Frédéric Bongo, principal accusé du procès du coup d’État de 2019 !

Kelly Ondo Obiang alors en formation à EFA en Cote d'Ivoire.

Lors du procès des auteurs de la tentative de coup d’Etat du 7 janvier 2019 au Gabon perpétré par le lieutenant Kelly Ondo Obiang, des faits de torture sont publiquement dénoncés dans l’enceinte d’un tribunal. Une première! Ce qui permet au pouvoir gabonais de mettre publiquement en cause Frédéric Bongo, le demi frère d’Ali Bongo qui avait été relégué voici deux ans en Afrique du Sud mais qui nourrit des projets de retour.

Un article de Jocksy Ondo Louemba

On a appris de manière formelle durant le procès du lieutenant Kelly Ondo Obiang que la pratique de la torture avait lieu au « Palais Rénovation », siège de la plus haute institution du Gabon : la Présidence de la République. C’est une première à Libreville que ces pratiques odieuses ssoient reconnues dans un tribunal et répercutées dans les media officiels. À ceci une raison: le pouvoir gabonais veut mettre en cause le demi frère d’Ali Bongo et ancien patron du service de renseignement de la garde présidentielle, Frédéric Bongo, qui cherche à revenir à Libreville pour y jouer un role de premier plan dans la succession qui se prépare.

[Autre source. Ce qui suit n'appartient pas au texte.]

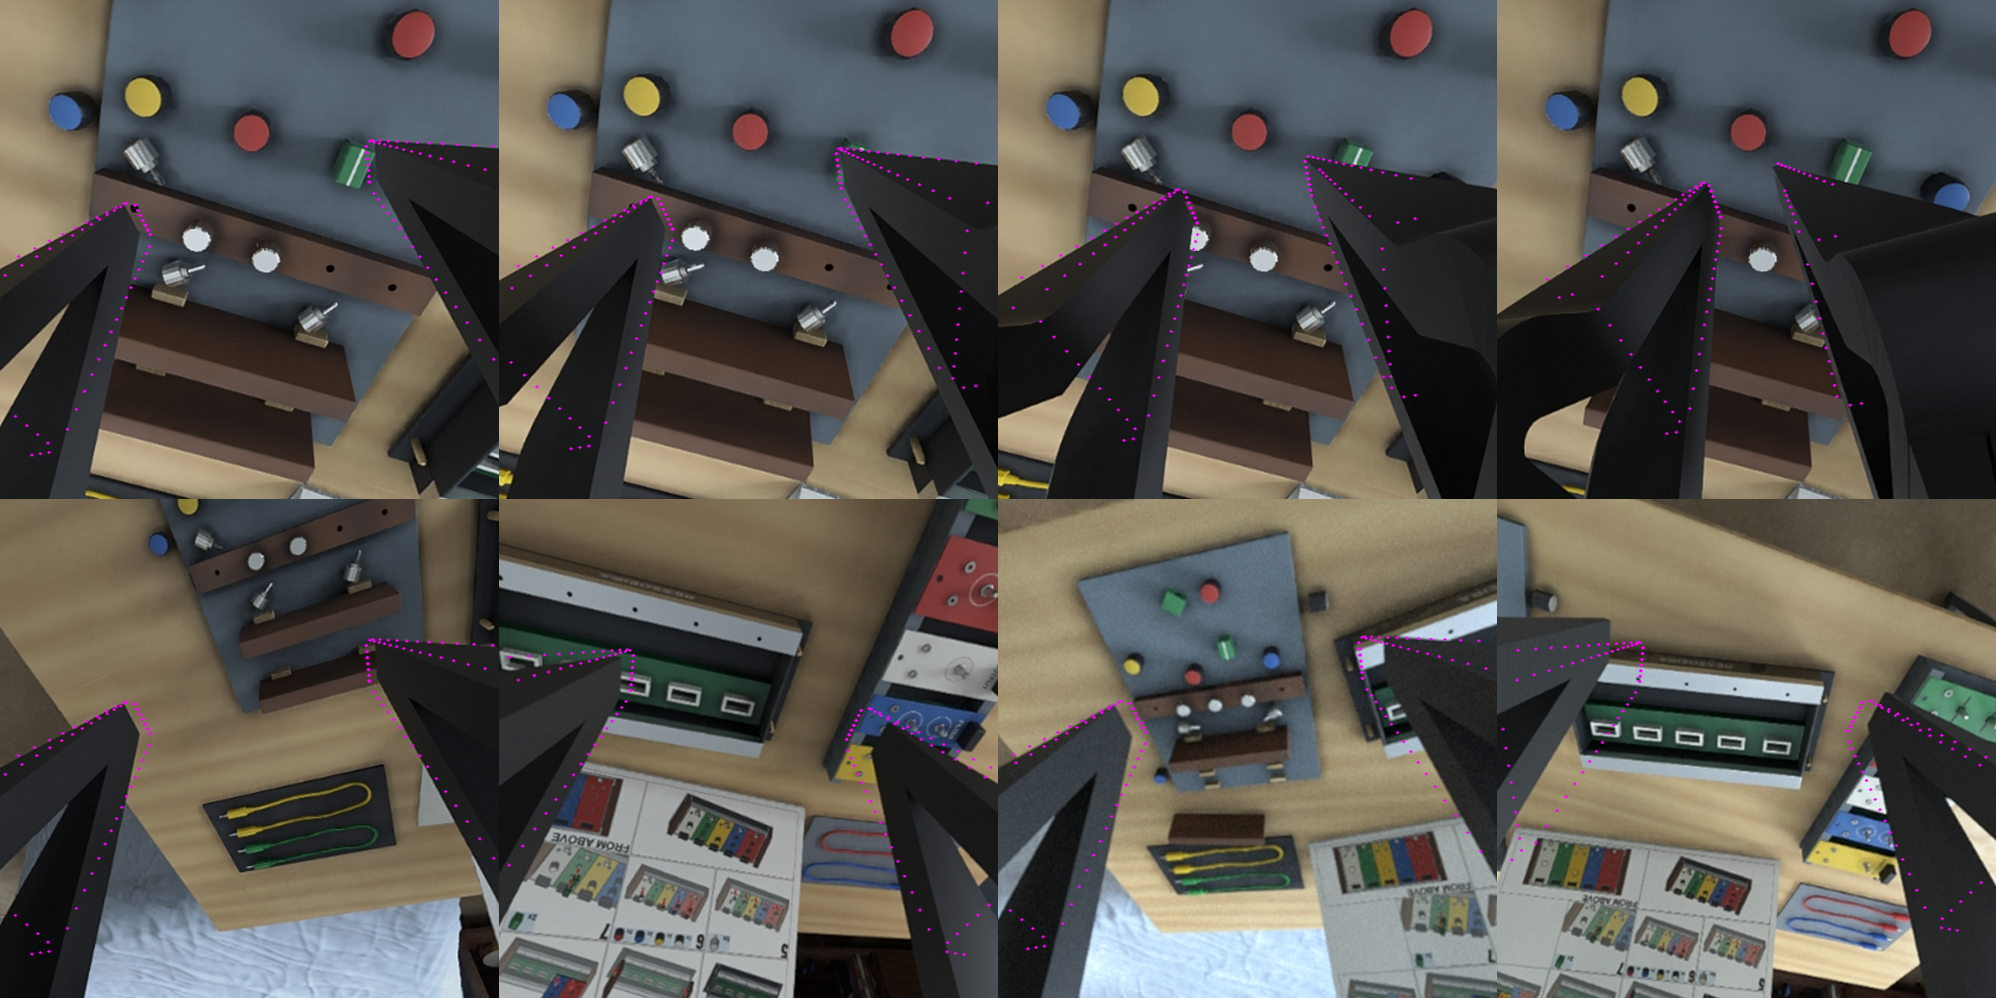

Retour sur un putsch manqué

Le lundi 7 janvier 2019, le Gabon se réveille avec la gueule de bois. Un message tourne en boucle sur les écrans de télévisions et dans les téléphones portables : on y voit trois militaires portant l’uniforme caractéristique de la Garde Républicaine avec à leur tête un lieutenant qui délivre un message insurrectionnel annonçant la fin d’une ère et que « l’armée a décidé de se mettre aux côtés de son peuple afin de sauver le Gabon du chaos ».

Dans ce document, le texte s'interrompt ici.